First count the $n$-combinations that have $k$ of their members from the set $\{1,\dots,n+1\}$. There are $\binom{n+1}k$ ways to choose those $k$ members. The rest of the $n$-combination is completely determined by the number of $a$’s, which may be anything from $0$ through $n-k$; this is a total of $n-k+1$ possibilities, so there are $(n-k+1)\binom{n+1}k$ $n$-combinations with $k$ of their members in the set $\{1,\dots,n+1\}$. The final answer is the sum of these totals over the possible values of $k$,

$$\sum_{k=0}^n(n-k+1)\binom{n+1}k\;.$$

If you manipulate the term $(n+1-k)\binom{n+1}k$ properly, you can transform it to a term of the form $c\binom{d}k$, where $c$ and $d$ don’t depend on $k$, and then evaluate the sum quite easily.
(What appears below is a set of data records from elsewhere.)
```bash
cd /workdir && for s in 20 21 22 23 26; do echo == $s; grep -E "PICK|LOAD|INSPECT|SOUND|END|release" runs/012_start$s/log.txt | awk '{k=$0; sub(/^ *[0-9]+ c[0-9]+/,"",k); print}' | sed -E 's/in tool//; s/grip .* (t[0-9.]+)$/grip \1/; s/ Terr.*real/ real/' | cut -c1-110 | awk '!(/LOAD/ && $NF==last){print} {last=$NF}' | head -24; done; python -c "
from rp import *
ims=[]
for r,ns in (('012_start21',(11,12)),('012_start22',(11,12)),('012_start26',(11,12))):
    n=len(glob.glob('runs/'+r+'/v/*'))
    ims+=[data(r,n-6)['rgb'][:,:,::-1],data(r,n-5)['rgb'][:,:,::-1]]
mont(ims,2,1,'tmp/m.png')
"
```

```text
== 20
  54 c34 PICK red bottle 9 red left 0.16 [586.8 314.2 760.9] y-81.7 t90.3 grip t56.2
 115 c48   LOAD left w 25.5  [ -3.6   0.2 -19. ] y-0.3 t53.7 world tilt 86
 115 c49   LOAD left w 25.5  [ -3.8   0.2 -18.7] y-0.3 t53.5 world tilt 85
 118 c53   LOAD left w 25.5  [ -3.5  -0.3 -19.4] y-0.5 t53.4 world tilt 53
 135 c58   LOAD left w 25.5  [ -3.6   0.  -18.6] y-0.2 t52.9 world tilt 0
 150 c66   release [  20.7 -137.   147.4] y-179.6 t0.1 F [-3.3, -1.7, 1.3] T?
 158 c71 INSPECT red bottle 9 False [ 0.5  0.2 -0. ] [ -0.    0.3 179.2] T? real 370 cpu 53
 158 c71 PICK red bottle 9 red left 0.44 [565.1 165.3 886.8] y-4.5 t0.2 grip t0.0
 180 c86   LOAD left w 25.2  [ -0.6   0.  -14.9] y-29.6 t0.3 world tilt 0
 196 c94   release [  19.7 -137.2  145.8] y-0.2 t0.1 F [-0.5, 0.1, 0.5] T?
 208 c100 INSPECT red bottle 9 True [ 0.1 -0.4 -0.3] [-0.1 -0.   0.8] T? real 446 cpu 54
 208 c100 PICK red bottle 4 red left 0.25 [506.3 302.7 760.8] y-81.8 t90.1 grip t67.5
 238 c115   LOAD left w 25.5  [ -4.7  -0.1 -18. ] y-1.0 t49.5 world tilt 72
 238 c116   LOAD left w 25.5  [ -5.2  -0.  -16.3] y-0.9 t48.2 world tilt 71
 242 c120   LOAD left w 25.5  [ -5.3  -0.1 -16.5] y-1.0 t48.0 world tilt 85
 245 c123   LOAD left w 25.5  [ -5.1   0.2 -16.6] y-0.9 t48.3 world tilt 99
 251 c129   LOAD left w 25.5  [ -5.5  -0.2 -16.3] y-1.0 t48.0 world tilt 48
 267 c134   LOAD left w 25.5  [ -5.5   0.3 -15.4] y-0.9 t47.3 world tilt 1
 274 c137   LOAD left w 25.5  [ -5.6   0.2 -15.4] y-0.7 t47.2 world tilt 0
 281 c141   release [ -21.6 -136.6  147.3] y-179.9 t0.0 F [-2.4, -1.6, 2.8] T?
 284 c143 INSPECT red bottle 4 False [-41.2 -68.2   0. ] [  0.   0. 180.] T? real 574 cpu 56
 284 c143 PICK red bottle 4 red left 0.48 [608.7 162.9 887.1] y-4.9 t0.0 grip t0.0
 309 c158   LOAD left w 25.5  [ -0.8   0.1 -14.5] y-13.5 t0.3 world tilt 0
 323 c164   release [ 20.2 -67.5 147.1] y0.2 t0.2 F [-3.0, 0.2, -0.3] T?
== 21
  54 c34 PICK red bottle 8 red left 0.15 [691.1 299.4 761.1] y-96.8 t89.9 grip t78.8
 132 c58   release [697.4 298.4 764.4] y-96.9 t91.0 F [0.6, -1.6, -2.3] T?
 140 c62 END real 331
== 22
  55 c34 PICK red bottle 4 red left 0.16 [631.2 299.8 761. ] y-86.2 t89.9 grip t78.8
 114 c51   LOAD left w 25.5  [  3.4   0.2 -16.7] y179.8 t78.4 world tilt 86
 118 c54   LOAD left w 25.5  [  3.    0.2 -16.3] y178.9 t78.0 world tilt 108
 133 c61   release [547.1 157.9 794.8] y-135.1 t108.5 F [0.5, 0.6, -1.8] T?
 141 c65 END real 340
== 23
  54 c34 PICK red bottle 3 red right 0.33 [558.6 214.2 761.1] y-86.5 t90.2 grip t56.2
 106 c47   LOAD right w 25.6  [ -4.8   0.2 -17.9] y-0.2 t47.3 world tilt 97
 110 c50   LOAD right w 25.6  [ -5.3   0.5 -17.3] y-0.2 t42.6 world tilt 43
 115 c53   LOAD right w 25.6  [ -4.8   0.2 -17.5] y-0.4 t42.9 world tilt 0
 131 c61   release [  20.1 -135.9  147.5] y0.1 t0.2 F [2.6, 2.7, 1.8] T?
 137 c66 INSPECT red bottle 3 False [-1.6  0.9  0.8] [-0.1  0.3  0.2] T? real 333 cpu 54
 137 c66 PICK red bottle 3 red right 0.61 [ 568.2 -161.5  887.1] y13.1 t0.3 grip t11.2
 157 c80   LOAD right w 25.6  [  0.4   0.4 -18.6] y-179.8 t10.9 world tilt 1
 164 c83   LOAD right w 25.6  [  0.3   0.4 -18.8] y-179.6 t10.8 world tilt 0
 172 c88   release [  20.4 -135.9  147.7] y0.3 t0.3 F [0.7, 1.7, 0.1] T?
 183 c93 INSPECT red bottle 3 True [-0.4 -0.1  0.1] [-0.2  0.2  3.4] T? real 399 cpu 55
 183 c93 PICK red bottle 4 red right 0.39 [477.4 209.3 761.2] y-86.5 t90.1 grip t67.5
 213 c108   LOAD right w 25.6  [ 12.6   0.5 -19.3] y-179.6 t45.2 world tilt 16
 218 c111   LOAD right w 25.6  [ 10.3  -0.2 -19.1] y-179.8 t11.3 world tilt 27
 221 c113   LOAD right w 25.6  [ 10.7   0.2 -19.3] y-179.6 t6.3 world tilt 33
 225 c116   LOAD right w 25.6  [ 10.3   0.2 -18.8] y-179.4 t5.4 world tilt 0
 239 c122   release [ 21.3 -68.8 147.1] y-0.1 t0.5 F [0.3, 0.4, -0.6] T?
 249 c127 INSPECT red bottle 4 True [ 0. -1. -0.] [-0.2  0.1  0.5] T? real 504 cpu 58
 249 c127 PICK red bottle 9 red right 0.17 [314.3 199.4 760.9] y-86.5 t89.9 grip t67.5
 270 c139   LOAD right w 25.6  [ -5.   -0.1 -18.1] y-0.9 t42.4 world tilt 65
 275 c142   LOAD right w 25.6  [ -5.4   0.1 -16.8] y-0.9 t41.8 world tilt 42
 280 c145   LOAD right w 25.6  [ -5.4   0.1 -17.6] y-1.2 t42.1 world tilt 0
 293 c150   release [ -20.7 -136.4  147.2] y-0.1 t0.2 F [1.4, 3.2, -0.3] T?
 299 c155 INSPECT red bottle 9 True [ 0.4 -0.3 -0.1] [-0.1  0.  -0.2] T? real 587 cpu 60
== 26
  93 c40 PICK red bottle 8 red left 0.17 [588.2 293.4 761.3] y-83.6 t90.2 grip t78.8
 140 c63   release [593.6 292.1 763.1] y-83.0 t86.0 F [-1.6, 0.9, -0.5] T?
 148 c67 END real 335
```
I’ve included a hint for the manipulation that you need, but I’ve left it spoiler-protected to give you a chance to work it out on your own. Mouse-over to make it visible.

The manipulation that you need is of the form $\displaystyle(m-k)\binom{m}k=m\binom{m-1}k$, which you can check by writing out the binomial coefficients in factorial form.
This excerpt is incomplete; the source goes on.